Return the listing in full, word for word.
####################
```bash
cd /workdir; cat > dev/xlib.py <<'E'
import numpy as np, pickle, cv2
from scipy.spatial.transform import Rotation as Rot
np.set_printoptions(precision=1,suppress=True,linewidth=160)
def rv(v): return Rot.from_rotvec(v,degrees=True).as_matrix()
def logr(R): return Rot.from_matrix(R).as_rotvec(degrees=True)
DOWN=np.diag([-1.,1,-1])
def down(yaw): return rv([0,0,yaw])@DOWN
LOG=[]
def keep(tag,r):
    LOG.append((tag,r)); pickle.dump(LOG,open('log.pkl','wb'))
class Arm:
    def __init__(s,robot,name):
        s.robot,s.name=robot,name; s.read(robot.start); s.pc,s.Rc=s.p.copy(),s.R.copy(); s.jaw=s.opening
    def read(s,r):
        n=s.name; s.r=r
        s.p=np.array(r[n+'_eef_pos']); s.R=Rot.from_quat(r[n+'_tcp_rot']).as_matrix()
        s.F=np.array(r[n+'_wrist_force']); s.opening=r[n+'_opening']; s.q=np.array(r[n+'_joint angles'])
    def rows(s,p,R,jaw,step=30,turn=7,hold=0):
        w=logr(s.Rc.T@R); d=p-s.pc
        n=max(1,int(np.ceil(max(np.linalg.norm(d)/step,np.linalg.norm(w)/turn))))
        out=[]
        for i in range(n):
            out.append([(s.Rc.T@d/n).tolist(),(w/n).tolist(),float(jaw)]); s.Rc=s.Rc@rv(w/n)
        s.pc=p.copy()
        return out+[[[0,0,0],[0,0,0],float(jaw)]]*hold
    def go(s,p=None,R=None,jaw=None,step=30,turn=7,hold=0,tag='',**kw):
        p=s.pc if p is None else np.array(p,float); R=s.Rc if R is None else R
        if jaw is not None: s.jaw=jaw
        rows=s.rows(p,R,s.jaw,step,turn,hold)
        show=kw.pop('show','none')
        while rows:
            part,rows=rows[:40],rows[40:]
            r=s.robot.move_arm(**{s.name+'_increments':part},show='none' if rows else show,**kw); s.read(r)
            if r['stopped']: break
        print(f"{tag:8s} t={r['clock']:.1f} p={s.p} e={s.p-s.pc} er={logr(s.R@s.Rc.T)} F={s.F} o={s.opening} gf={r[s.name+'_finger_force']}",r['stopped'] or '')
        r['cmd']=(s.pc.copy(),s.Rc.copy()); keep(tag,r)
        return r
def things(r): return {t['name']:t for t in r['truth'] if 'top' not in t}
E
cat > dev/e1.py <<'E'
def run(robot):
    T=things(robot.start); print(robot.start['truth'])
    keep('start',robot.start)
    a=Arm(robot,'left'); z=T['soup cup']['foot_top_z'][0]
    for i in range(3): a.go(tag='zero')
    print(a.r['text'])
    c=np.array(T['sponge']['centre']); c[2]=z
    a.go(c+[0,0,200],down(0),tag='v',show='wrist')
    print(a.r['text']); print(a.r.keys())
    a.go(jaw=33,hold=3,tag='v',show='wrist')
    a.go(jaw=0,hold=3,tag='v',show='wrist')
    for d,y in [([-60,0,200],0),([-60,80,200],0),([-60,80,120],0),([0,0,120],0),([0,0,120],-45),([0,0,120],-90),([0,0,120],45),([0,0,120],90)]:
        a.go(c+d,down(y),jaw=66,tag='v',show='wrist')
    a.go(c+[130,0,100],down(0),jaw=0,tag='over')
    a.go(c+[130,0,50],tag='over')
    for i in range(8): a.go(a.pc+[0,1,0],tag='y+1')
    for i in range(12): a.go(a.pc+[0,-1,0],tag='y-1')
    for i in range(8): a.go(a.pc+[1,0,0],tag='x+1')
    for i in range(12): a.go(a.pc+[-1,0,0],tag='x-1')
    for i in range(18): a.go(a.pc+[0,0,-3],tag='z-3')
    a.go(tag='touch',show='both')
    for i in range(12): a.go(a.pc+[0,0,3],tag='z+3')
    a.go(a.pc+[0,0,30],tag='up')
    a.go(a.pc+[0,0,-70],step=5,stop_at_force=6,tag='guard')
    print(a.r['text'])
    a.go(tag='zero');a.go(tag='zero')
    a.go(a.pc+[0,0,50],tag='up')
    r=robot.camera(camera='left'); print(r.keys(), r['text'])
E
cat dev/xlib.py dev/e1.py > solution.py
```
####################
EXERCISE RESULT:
```bash
cd /workdir; cat > dev/xlib.py <<'E'
import numpy as np, pickle, cv2
from scipy.spatial.transform import Rotation as Rot
np.set_printoptions(precision=1,suppress=True,linewidth=160)
def rv(v): return Rot.from_rotvec(v,degrees=True).as_matrix()
def logr(R): return Rot.from_matrix(R).as_rotvec(degrees=True)
DOWN=np.diag([-1.,1,-1])
def down(yaw): return rv([0,0,yaw])@DOWN
LOG=[]
def keep(tag,r):
    LOG.append((tag,r)); pickle.dump(LOG,open('log.pkl','wb'))
class Arm:
    def __init__(s,robot,name):
        s.robot,s.name=robot,name; s.read(robot.start); s.pc,s.Rc=s.p.copy(),s.R.copy(); s.jaw=s.opening
    def read(s,r):
        n=s.name; s.r=r
        s.p=np.array(r[n+'_eef_pos']); s.R=Rot.from_quat(r[n+'_tcp_rot']).as_matrix()
        s.F=np.array(r[n+'_wrist_force']); s.opening=r[n+'_opening']; s.q=np.array(r[n+'_joint angles'])
    def rows(s,p,R,jaw,step=30,turn=7,hold=0):
        w=logr(s.Rc.T@R); d=p-s.pc
        n=max(1,int(np.ceil(max(np.linalg.norm(d)/step,np.linalg.norm(w)/turn))))
        out=[]
        for i in range(n):
            out.append([(s.Rc.T@d/n).tolist(),(w/n).tolist(),float(jaw)]); s.Rc=s.Rc@rv(w/n)
        s.pc=p.copy()
        return out+[[[0,0,0],[0,0,0],float(jaw)]]*hold
    def go(s,p=None,R=None,jaw=None,step=30,turn=7,hold=0,tag='',**kw):
        p=s.pc if p is None else np.array(p,float); R=s.Rc if R is None else R
        if jaw is not None: s.jaw=jaw
        rows=s.rows(p,R,s.jaw,step,turn,hold)
        show=kw.pop('show','none')
        while rows:
            part,rows=rows[:40],rows[40:]
            r=s.robot.move_arm(**{s.name+'_increments':part},show='none' if rows else show,**kw); s.read(r)
            if r['stopped']: break
        print(f"{tag:8s} t={r['clock']:.1f} p={s.p} e={s.p-s.pc} er={logr(s.R@s.Rc.T)} F={s.F} o={s.opening} gf={r[s.name+'_finger_force']}",r['stopped'] or '')
        r['cmd']=(s.pc.copy(),s.Rc.copy()); keep(tag,r)
        return r
def things(r): return {t['name']:t for t in r['truth'] if 'top' not in t}
E
cat > dev/e1.py <<'E'
def run(robot):
    T=things(robot.start); print(robot.start['truth'])
    keep('start',robot.start)
    a=Arm(robot,'left'); z=T['soup cup']['foot_top_z'][0]
    for i in range(3): a.go(tag='zero')
    print(a.r['text'])
    c=np.array(T['sponge']['centre']); c[2]=z
    a.go(c+[0,0,200],down(0),tag='v',show='wrist')
    print(a.r['text']); print(a.r.keys())
    a.go(jaw=33,hold=3,tag='v',show='wrist')
    a.go(jaw=0,hold=3,tag='v',show='wrist')
    for d,y in [([-60,0,200],0),([-60,80,200],0),([-60,80,120],0),([0,0,120],0),([0,0,120],-45),([0,0,120],-90),([0,0,120],45),([0,0,120],90)]:
        a.go(c+d,down(y),jaw=66,tag='v',show='wrist')
    a.go(c+[130,0,100],down(0),jaw=0,tag='over')
    a.go(c+[130,0,50],tag='over')
    for i in range(8): a.go(a.pc+[0,1,0],tag='y+1')
    for i in range(12): a.go(a.pc+[0,-1,0],tag='y-1')
    for i in range(8): a.go(a.pc+[1,0,0],tag='x+1')
    for i in range(12): a.go(a.pc+[-1,0,0],tag='x-1')
    for i in range(18): a.go(a.pc+[0,0,-3],tag='z-3')
    a.go(tag='touch',show='both')
    for i in range(12): a.go(a.pc+[0,0,3],tag='z+3')
    a.go(a.pc+[0,0,30],tag='up')
    a.go(a.pc+[0,0,-70],step=5,stop_at_force=6,tag='guard')
    print(a.r['text'])
    a.go(tag='zero');a.go(tag='zero')
    a.go(a.pc+[0,0,50],tag='up')
    r=robot.camera(camera='left'); print(r.keys(), r['text'])
E
cat dev/xlib.py dev/e1.py > solution.py
```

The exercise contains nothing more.